Although most Christians (my former self included), read this truth conveyed by Jesus, Paul, John and Peter repeatedly throughout New Testament, the religious classical conditioning trained me to focus on my physical humanity with all its flaws and imperfections (as compared with non-existent models of human perfection), rather that my divinity with all my god-like traits and resemblances.

Consequently, religion focused me eyes in a rather diminished version of my true identities created in the image and likeness of my god-father that could only be attained at death or rapture. (Convenience theology I call it).

Therefore, I focused on a limited view of my physical humanity that become a self-fulfilling prophecy. This self-fulfilling prophecy has perennially set the course of people’s lives in pursuit of a cure for a disease we don’t have.  The sin disease the religious world so adamantly diagnose us with, is nothing more than an illusion that originated within the Jewish religion and has now been perpetuated by the Christian. It is a deceptive mindset, narrative and ideology that sends us in a downward spiritual journey to seek for a savior outside ourselves. But this narrative, mindset and ideology, as portrayed by the Christian religion, has shown failure to produce the life Jesus spoke about in oneness with the divine. Or have we erred to the truth of Jesus’ message?

I believe the core message and mission of Jesus was to show us the path back to the original goodness we were created with. Goodness we stopped believing in the moment we didn’t have sound narratives that could explain the mystery of human phenomenon. That’s when the religious mindset gave birth to our sinful narratives. We diagnosed humanity as an evil virus beyond repair, and the only cure had to be found somewhere, but within ourselves.  

Jesus’ message, I propose, was rather a revelation to returning to the Garden-like living in which we are the personification of the divine creator. And that’s exactly what we are if we accept the truth of being like Jesus. Just as Jesus was the epitome of the divine life, we are the quintessence of our spiritual father.

In essence, while religion taught me that my crime was being human, the divine life within shows forth my compatibility with the divine, and further reveales my possessing of the creator’s divine nature, image, and resemblance.

So, Where Have I Landed at the End of 2015?
I face the challenge of overcoming my religious thought and indoctrination. I am being challenged to look within myself every time external sources of trouble, lack or pressure challenge my day-to-day living. This means overcoming the temptation to look to the sky, a human institution, a spiritual guru, or a divinely inspired book, and instead, to look inward, within myself, where I am the epitome, likeness, and resemblance of the divine. That place within my deep sense of being where I know right from wrong, and where my oneness with the divine makes me partaker of the divine wisdom good for everything in life, as well as godliness.

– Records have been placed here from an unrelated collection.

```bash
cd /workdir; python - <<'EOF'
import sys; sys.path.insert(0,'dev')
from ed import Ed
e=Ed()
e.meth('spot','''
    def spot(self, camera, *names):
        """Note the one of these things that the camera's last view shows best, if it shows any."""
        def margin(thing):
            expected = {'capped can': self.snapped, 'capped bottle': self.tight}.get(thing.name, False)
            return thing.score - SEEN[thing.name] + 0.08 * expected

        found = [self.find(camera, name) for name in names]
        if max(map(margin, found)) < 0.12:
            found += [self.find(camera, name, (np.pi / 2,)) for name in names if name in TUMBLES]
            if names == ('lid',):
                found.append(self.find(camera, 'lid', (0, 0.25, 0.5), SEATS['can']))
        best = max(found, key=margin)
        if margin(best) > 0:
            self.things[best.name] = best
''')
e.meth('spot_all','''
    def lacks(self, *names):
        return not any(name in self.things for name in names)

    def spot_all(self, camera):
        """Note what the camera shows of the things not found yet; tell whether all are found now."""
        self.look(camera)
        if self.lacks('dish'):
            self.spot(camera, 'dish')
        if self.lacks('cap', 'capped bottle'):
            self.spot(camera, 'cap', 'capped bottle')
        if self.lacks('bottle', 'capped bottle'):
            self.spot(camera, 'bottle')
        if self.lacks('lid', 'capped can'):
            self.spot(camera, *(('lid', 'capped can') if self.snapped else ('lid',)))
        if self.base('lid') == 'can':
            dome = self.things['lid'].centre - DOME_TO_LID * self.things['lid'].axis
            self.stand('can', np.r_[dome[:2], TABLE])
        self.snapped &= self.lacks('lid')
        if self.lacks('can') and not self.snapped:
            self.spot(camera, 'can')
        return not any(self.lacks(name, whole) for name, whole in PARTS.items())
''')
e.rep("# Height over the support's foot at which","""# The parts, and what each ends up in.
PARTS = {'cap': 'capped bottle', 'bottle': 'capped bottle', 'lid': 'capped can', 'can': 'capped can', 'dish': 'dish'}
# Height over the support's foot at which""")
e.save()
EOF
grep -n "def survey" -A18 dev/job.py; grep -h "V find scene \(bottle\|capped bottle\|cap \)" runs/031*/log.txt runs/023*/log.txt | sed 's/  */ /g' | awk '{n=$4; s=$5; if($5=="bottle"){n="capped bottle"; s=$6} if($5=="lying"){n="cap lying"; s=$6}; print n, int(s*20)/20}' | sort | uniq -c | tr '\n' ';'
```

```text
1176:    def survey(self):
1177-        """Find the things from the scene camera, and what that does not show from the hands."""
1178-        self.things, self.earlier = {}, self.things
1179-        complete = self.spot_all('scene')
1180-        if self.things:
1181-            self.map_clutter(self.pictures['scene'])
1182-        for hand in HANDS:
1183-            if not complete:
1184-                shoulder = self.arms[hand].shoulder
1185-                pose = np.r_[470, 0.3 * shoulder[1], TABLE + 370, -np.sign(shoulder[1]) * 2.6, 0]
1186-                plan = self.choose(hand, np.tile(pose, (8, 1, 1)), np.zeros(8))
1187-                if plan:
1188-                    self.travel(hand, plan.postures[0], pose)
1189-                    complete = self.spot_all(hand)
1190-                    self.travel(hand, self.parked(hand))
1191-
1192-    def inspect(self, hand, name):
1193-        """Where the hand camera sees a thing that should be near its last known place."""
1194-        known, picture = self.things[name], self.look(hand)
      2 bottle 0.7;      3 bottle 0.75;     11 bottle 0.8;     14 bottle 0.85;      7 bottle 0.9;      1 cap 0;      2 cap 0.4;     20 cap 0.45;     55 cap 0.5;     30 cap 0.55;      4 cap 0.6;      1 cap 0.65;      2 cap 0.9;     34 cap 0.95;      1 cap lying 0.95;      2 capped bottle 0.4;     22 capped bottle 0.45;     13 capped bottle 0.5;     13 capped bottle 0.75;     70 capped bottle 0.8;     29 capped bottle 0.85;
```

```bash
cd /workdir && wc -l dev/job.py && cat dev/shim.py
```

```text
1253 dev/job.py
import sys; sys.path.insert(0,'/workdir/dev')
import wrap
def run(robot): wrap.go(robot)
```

Consequently, living without religion in a world where religion is everything, continues to prove an unmatched challenge. Living without my former Christian faith in a world where faith is the only definition that attempts to explain the unexplainable and give “sense” to the mysterious phenomenon of the human existence, is like being a fish out of the water.

Furthermore, I have landed over the dispute of my divine-self once overtaken by religious mindsets, narratives and ideologies. Those mindsets, narrative and ideologies that once convinced me I was inherently bad, sinful and in need of an external savior, while denying the truth of my likeness and resemblance with my spiritual father; who I AM in my most inner being.

In conclusion, as long as I limit the divine nature to the physical personhood of Jesus and away from the essence of his god-like attributes inherently present in me as well as in every human being, I have not understood Jesus’s core mission and message: We are one with god as Jesus ever was.